In this beautifully written and powerfully argued book, Podhoretz has taken on the most controversial issue of our time--the war against the global network of terrorists that attacked the United States on 9/11.


From the publisher

Norman Podhoretz is now editor at large for Commentary magazine, of which he was editor in chief for thirty-five years. He is also an adjunct fellow of the Hudson Institute and the author of numerous bestselling books, including Making It, Breaking Ranks, Ex-Friends, My Love Affair with America, and The Prophets.

Details

  • Title World War IV: The Long Struggle Against Islamofascism
  • Author Norman Podhoretz
  • Binding Paperback
  • Edition Reprint
  • Pages 272
  • Volumes 1
  • Language ENG
  • Publisher Vintage, New York
  • Date 2008-09-23
  • Features Index, Price on Product - Canadian, Table of Contents
  • ISBN 9780307386021 / 0307386023
  • Weight 0.66 lbs (0.30 kg)
  • Dimensions 7.98 x 5.78 x 0.8 in (20.27 x 14.68 x 2.03 cm)
  • Library of Congress subjects War on Terrorism, 2001-, United States - Foreign relations - 2001-
  • Dewey Decimal Code 973.931

Excerpt

CHAPTER ONE
The 9/11 Blame Game



The attack came, both literally and metaphorically, out of the blue. Literally, in that the hijacked planes that crashed into the twin towers of the World Trade Center on the morning of September 11, 2001, had been flying in a cloudless sky so blue that it seemed unreal. I happened to be on jury duty that day, in a courthouse only a half–mile or so from what would soon be known as Ground Zero. Some time after the two planes reached their targets, we all poured into the street—just as the second tower collapsed. And this sight, as if it were not impossible to believe in itself, was made all the more incredible by the perfection of the sky stretching so beautifully over it. I felt as though I had been deposited into a scene in one of those disaster movies being filmed (as they used to say) in glorious color.

But the attack came out of the blue in a metaphorical sense as well. About a year later, in November 2002, a bipartisan “9/11 Commission” would be set up to investigate how and why such a huge event could have taken us by surprise and whether it might have been prevented. Because the commission’s public hearings were not held until we were all caught up in the exceptionally poisonous presidential election campaign of 2004, they quickly degenerated into an attempt by the Democrats on the panel to demonstrate that the administration of George W. Bush had been given adequate warnings but had failed to act on them.

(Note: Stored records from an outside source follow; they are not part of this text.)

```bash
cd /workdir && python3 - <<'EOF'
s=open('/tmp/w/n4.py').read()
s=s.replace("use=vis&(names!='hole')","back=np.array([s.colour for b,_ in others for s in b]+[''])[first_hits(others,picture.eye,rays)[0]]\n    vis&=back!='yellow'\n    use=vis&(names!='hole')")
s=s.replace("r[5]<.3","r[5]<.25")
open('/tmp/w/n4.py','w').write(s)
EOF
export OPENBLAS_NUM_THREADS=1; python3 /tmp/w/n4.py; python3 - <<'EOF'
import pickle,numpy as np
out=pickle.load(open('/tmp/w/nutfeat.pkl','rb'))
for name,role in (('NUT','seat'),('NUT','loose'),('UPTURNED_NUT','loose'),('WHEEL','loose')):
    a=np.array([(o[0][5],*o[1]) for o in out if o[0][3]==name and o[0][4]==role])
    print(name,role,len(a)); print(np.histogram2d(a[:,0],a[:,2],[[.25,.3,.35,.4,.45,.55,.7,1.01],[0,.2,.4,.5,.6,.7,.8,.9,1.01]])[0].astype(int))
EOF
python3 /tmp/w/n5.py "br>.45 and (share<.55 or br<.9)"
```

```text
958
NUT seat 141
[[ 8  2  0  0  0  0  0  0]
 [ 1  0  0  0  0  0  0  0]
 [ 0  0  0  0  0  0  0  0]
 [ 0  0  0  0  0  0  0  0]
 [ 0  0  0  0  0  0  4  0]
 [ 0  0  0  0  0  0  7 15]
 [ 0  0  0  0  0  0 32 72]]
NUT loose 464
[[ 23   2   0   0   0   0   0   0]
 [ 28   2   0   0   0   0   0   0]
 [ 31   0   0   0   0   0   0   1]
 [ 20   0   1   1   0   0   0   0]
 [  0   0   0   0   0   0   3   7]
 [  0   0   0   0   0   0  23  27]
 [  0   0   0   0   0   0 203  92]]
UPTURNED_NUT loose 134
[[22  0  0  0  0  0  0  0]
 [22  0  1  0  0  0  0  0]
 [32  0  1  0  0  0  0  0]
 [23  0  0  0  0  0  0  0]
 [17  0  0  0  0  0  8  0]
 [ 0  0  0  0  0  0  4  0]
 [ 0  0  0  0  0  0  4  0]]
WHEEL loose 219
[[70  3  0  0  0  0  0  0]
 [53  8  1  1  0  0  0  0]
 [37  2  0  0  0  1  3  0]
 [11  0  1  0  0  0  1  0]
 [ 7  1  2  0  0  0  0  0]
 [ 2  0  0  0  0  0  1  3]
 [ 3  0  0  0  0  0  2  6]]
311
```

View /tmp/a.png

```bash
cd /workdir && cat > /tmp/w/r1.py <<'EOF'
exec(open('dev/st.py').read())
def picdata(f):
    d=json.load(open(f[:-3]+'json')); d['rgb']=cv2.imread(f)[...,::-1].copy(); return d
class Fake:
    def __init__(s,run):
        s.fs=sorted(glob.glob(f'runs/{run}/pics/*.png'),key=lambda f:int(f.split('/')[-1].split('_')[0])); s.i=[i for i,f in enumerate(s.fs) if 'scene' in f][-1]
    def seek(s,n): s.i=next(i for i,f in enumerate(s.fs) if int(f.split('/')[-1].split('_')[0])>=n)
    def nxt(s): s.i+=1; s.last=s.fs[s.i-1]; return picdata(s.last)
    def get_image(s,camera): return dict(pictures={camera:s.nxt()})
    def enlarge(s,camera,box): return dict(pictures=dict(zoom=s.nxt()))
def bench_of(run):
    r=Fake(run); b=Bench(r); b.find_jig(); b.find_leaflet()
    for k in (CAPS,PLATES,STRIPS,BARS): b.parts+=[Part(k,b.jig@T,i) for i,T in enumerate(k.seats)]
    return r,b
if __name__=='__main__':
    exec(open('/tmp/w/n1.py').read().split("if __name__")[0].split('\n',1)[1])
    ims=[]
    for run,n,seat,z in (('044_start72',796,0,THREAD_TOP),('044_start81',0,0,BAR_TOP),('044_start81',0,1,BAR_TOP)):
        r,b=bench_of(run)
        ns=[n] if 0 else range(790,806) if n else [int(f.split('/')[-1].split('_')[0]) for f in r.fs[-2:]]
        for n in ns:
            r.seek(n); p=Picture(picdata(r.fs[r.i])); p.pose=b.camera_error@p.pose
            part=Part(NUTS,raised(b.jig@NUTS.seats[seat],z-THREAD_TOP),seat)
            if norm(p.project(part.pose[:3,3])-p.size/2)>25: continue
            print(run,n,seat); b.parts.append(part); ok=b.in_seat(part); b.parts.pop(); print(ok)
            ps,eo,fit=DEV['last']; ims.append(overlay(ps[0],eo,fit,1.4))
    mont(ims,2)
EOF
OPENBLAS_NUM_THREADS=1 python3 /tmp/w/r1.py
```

Reinforcing this attempt was the testimony of Richard A. Clarke, who had been in charge of the counterterrorist operation in the National Security Council under Bill Clinton and then under Bush before resigning in the aftermath of 9/11. What Clarke for all practical purposes did—both at the hearings and in his hot–off–the–press, bestselling book Against All Enemies—was blame Bush, who had been in office for eight months when the attack occurred, while exonerating Clinton, who had spent eight years doing little of any significance in response to the series of terrorist assaults on American targets in various parts of the world that were launched on his watch.

Yet according to John Lehman, one of the Republican commissioners, Clarke’s original testimony, given in a closed session, had included a “searing indictment of some Clinton officials and Clinton policies.” The Republican members of the commission (but not their Democratic colleagues, who seemed to have known what was coming) were therefore taken aback when, in the public hearings, Clarke omitted his earlier criticisms of Clinton and delivered a one–sided assault on Bush. Then, in a different, though related, context, the commission’s final report would quote material written by Clarke while he was still in office that was inconsistent with his more recent public and much–publicized denial of any relationship whatsoever between Iraq and the Al Qaeda terrorists who had attacked us.

In a less polarized political and cultural climate, these two revelations would have discredited Clarke altogether. But so useful was he to the violently anti-Bush animus then gathering steam that he became the first in a long string of such former members of or outside consultants to the Bush administration who, no matter how seriously their credibility had been damaged, would be rewarded with fame and/or fortune for turning on the president they had once served. (I will have more to say in due course about the most notorious of these, Ambassador Joseph C. Wilson IV.)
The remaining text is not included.